The business-to-business portal is the first of its kind and compares loan products that many business owners and entrepreneurs don’t even know are available to them. These include merchant cash advance, unsecured SME loans, invoice discounting and asset finance. By Staff Writer
It is the brainchild of the founders of the financial comparison website for consumers, Fincheck, launched earlier this year.
“Capital and financing is vital for a small business to scale. We recognised the need to house all loan options available to SMEs in one portal and provide accurate information about the terms, nature, requirements and costs of these products for business owners to compare. And so, Fincheck Business was born," says Michael Bowren, Fincheck CEO.
A merchant cash advance (MCA) is not technically a loan, but it allows a business to get much-needed funds for cash flow, operations and revenue-generating activities like marketing, expanding and acquiring stock. The business receives a cash advance, based on previous turnover. The cash advance is made upfront as a lump sum with no fixed interest rate and no fixed repayment term. Repayment is made via a small, fixed percentage of incoming transactions until the cash advance is paid off.

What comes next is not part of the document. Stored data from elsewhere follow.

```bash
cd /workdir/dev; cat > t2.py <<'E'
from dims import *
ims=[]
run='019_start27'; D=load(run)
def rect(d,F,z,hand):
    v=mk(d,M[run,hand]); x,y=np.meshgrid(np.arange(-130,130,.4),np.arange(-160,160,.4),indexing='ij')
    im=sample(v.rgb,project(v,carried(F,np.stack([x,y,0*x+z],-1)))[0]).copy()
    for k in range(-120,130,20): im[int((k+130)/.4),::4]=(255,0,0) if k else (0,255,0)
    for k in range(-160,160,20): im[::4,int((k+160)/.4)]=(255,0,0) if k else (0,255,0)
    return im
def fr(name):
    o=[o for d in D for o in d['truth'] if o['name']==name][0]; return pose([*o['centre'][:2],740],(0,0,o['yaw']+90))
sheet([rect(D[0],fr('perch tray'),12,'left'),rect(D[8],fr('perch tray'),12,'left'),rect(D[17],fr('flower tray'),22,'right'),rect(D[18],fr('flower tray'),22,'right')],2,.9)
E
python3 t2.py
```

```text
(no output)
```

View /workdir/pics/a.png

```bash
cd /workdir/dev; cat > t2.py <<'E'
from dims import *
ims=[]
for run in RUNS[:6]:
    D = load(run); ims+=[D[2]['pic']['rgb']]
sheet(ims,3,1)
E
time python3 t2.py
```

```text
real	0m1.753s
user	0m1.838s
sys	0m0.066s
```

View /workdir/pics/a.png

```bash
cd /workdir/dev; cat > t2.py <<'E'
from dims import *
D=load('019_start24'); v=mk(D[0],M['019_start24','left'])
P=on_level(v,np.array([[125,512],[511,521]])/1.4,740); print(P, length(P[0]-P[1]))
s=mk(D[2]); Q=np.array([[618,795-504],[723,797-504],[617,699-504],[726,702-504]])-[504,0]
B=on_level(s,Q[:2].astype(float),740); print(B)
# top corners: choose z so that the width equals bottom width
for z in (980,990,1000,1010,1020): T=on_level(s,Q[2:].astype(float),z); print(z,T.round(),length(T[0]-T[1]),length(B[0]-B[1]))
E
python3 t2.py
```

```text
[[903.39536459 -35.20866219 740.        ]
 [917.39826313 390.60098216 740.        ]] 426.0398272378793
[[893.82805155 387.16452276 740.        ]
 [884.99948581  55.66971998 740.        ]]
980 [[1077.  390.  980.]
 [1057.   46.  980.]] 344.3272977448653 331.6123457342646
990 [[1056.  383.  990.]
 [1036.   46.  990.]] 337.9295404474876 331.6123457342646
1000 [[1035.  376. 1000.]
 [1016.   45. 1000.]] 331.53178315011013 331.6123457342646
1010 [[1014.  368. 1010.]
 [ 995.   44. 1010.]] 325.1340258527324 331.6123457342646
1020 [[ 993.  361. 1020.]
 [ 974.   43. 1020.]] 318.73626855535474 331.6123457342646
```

SMEs can go for unsecured SME loans which do not require them to own an asset – they do not need collateral. A business that urgently needs cash flow may consider this loan option. Lenders will base their decision on a business’ credit report, income history and income potential. There are very definite advantages and disadvantages to unsecured SME loans that the business owner must thoroughly investigate first.
In South Africa, invoice discounting is a popular option for merchants to improve their cash flow. By taking out a loan against their sent invoices, it works like bridging finance. Invoice discounting can be a relevant option for a business when its capital is tied up in stock or when it is working on customer payment terms of 30, 60 and even 90 days.
Companies with a consistent turnover of over R100 000, that have established supply chain structures and reliable systems for collecting payments are most likely to be suitable for invoice discounting. It is a great resource for an SME to continue operations, but it must be handled responsibly.
Asset finance is used to buy assets, such as equipment, that are vital for a business to function and grow. Smaller payments are made and spread out over a period of time. Because one big lump sum doesn’t have to be paid up front, working capital is freed up for other important business needs.
“We found that many small business owners are taking out personal loans to finance their businesses because they don’t know that other options exist. This tends to put a business poised for growth into survival mode and seldom leads to its expansion and sustainability," csays.
“SMEs are supposed to be the drivers of South Africa’s economy, but the hurdles they face when it comes to accessing not only finance, but reliable information about finance, are significant.”
Fincheck Business aims to provide accurate information about accredited and credible providers so SMEs can make an informed decision about the most appropriate financing option for their business.
"We have unpacked in great detail the specific requirements, advantages and disadvantages of each financing option. We want to educate and inform, and help SMEs scale and grow in a sustainable way,” says Bowren.